India’s retirement system has improved slightly from 2021, ranking 41 out of the 44 countries examined, revealed the 2022 Mercer CFA Institute Global Pension Index survey (MCGPI) released Tuesday.
Iceland topped the list, followed by the Netherlands, while Thailand ranked last, according to the survey. Portugal was the new addition to the study this year.
The study showed India’s overall index value rose from 43.3 in 2021 to 44.4, boosted by an increase in net replacement rates.
In a press release, Preeti Chandrashekhar, India Business Leader at Mercer – Health and Wealth, said: “The results from this year’s Mercer CFA Institute Global Pension Index show that India’s pension system is getting stronger, but also highlights how much work still need to be done.”

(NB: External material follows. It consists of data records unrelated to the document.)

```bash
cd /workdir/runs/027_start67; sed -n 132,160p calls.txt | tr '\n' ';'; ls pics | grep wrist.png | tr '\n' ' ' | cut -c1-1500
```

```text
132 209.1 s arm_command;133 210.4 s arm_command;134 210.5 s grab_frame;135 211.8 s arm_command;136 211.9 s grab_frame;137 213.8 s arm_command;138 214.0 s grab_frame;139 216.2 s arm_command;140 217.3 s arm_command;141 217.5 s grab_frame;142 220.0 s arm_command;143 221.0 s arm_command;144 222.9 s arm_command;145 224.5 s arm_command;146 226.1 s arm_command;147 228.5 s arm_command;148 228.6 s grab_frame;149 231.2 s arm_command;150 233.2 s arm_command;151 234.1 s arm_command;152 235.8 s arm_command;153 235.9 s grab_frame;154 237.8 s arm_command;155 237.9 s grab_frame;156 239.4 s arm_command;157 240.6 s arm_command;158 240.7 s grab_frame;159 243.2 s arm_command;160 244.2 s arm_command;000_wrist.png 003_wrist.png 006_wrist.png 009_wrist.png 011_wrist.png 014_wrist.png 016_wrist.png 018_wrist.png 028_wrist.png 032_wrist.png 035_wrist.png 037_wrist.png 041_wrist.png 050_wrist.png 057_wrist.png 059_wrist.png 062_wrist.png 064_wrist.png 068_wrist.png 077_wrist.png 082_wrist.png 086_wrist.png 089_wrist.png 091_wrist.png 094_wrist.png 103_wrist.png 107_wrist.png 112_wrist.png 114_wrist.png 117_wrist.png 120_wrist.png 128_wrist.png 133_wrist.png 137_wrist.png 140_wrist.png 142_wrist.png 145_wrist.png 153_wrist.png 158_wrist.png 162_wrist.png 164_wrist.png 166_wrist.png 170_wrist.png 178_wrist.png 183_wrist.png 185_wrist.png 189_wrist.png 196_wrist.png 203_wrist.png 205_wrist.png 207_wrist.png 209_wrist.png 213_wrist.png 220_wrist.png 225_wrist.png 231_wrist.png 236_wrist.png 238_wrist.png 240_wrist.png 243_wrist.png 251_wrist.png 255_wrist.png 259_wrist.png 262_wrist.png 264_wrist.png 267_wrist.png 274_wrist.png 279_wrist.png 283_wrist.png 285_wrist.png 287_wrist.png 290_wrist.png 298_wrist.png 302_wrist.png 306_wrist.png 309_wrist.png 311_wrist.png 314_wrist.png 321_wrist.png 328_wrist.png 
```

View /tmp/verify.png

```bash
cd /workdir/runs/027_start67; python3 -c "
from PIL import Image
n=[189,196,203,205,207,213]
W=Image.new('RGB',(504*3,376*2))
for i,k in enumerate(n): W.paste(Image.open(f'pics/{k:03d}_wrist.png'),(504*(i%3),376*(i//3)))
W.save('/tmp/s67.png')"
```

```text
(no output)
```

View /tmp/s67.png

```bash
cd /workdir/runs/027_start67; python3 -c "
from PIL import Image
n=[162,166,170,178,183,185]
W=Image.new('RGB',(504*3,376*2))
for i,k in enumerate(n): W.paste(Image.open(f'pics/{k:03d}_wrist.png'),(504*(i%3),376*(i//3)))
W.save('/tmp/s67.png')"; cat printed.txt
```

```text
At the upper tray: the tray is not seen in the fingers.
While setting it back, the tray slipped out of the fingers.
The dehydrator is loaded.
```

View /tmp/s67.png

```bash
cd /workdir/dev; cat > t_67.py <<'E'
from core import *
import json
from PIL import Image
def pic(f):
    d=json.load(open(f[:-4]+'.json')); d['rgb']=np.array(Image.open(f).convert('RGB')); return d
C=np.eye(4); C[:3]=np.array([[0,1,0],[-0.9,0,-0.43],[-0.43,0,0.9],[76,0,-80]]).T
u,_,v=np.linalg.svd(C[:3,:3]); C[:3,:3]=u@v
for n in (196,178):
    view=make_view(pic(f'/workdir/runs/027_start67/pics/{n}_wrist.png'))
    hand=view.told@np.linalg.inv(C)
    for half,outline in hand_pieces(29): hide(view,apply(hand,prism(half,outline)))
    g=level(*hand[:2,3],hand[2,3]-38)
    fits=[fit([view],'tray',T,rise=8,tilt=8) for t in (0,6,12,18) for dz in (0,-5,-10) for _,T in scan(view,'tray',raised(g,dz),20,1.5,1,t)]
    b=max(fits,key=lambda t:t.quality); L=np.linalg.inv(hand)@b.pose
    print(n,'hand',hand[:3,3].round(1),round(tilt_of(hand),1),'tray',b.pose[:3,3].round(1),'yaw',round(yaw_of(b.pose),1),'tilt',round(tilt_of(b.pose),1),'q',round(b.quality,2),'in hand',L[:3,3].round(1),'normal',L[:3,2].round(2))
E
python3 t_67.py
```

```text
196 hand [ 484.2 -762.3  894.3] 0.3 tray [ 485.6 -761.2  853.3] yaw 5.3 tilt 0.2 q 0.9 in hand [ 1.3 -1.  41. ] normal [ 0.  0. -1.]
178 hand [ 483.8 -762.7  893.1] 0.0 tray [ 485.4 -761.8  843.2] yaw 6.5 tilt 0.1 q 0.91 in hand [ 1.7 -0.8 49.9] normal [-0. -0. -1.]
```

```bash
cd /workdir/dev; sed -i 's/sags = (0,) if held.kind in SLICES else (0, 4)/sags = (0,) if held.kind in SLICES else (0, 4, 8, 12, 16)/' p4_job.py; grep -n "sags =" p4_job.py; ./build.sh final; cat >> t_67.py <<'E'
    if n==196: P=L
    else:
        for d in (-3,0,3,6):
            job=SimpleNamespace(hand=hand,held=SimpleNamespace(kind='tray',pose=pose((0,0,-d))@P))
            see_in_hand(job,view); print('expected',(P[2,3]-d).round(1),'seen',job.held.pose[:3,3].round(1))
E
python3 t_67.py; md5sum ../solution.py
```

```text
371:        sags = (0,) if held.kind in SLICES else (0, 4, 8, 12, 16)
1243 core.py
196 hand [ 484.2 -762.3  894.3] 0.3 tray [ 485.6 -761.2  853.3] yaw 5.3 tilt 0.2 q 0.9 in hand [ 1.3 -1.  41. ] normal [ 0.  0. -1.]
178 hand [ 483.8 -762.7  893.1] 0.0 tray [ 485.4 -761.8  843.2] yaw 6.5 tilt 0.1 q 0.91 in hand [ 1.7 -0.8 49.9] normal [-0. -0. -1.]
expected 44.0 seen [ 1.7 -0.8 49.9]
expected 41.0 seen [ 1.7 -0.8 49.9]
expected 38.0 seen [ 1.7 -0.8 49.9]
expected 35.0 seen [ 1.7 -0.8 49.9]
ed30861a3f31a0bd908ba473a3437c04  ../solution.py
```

She stressed that India needs inclusive programs for all workers, including those in the gig economy while noting that subscribers under the National Pension System (NPS) have been increasing.
The global pension index is a joint project of the CFA Institute, an international association of investment professionals, the Monash Centre for Financial Studies (MCFS), an economic research organisation, and Mercer, a leading US-based global asset management firm.
The 44 global pension systems included in the survey, accounted for 65 per cent of the world’s population. The research highlights the shortcomings in each system and suggests possible remedies for sustainable retirement benefits. The index uses the weighted average of adequacy, sustainability, and integrity to measure each retirement system against more than 50 indicators.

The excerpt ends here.